C’est tout le bla-bla-bla de la matière économique qui finit par asphyxier. Question bête : pourquoi encore aller parler d’un économiste, aussi brillant fût-il, puisque c’est l’économie elle-même qu’il semblerait impossible à maîtriser d’une quelconque façon… L’économie ou la science du climat. Autant dire du vent, ou du calme plat, ou de l’anticyclone, ou de la dépression ou de la grêle ou du soleil. C’est selon. L’économie ne change guère le monde, si elle ne l’endommage pas plutôt sous les coups d’une extraordinaire brutalité. Pourquoi les hommes se font-ils la guerre par le relais « civilisé » de l’économie, et non plus au moyen d’arquebuses, de tromblons, de poix fondue, de boulets de pierre, de frondes ? Rien. Pas de réponse. Parce que c’est plus civilisé. C’est mieux toléré. Il est admis que tout le monde aime l’argent et le recherche, pour la seule raison qu’il le met à l’abri du besoin, donc des autres… Et après ? Vive l’argent ! Que le monde coure à sa perte dans sa folie de consommer et de détruire n’est pas neuf. Ainsi vont la vie et la mort. Plutôt que se tourner vers un prophète de l’économie, on se tournera vers la sagesse. La Cité n’est plus celle de l’Antiquité rêvée. Elle est morte de tous les poisons. Celui de l’argent était bien trouvé. Mais on ne se raccrochera pas au navire qui sombre. Quelques belles civilisations sont tombées, il y a longtemps. On ne pleurera pas la nôtre. Au lieu de gigoter en tous sens, en espérant encore qu’un prophète pourra tirer la chose de la catastrophe, on se contentera de croiser les bras et de regarder ailleurs.

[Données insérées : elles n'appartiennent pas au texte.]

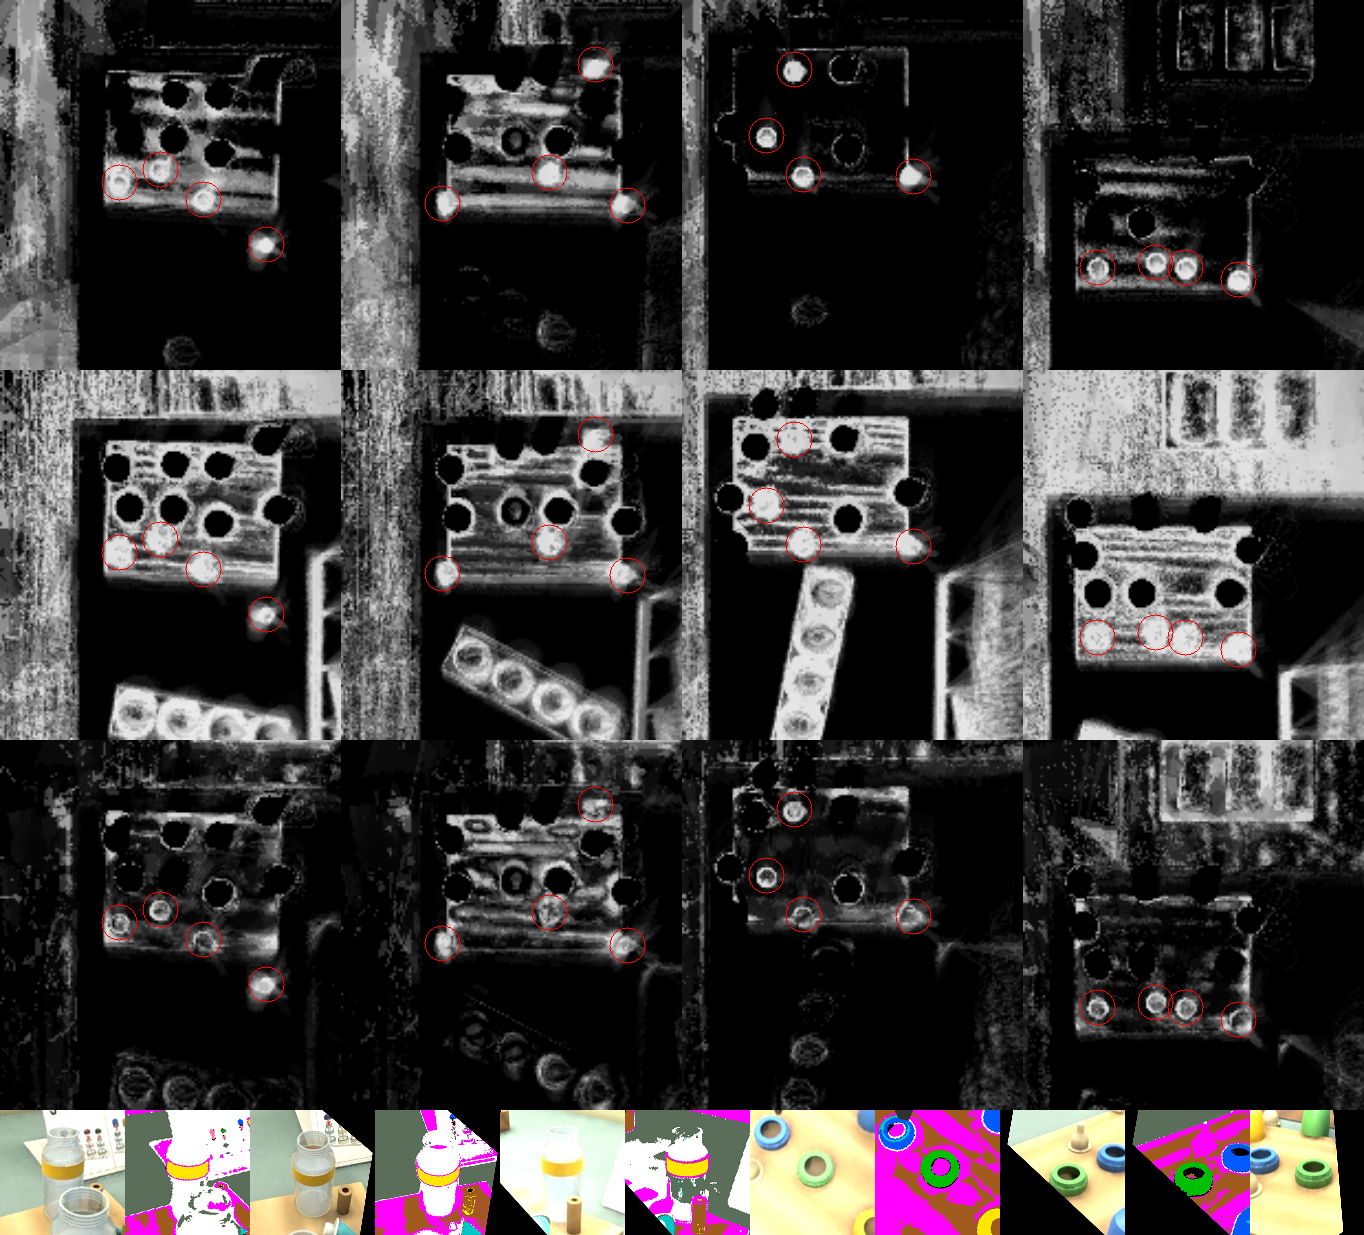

John Maynard Keynes nous est ici présenté sous un jour glorieux. Intelligent, cultivé, aimant la vie, voulant du bien pour tout le monde, rêvant même de la fin de l’économie pour 2030 (pourquoi pas ?), convaincu et convaincant, croyant que la politique servait à quelque chose (réduire les inégalités sociales, par exemple), que tout le monde pouvait avoir sa place, qu’il suffisait d’un peu de bonne volonté collective… Tu parles. Personne ne veut plus de l’Etat, ce monstre froid qui nous vole nos sous pour les redistribuer à tort et à travers, surtout dans la poche du voisin. Le progrès économique, c’est plus d’Etat du tout. Plus de rabat-joie pour nous parler de redistribution ou d’égalité (même relative). Chacun pour soi. Les miracles feront le reste. L’Olympe des dieux se porte à merveille : c’est la Bourse. On peut toujours espérer quelque chose des miettes de leur festin. Les dieux sont imprévisibles ; ils ne sont pas chiens. Ils sont assez déraisonnables, se querellent pour un rien, mais tout finit par s’arranger. La mythologie grecque n’est pas morte. On a simplement divinisé quelques hommes supérieurs, qui ont su s’enrichir et veillent désormais, une poignée, sur le destin de six milliards de mortels. Ca ne dérange personne et ça marche bien. Que ce soit païen et mécréant comme il n’est pas permis est plutôt rigolo. Le XXe siècle aura appris à endurcir les cœurs et les consciences. Le sommet de la civilisation du progrès aura en fait été la préparation à un terrible retour en arrière : le retour à la mythologie et à la barbarie. Quand l’histoire se répète, c’est sous la forme d’une farce sinistre.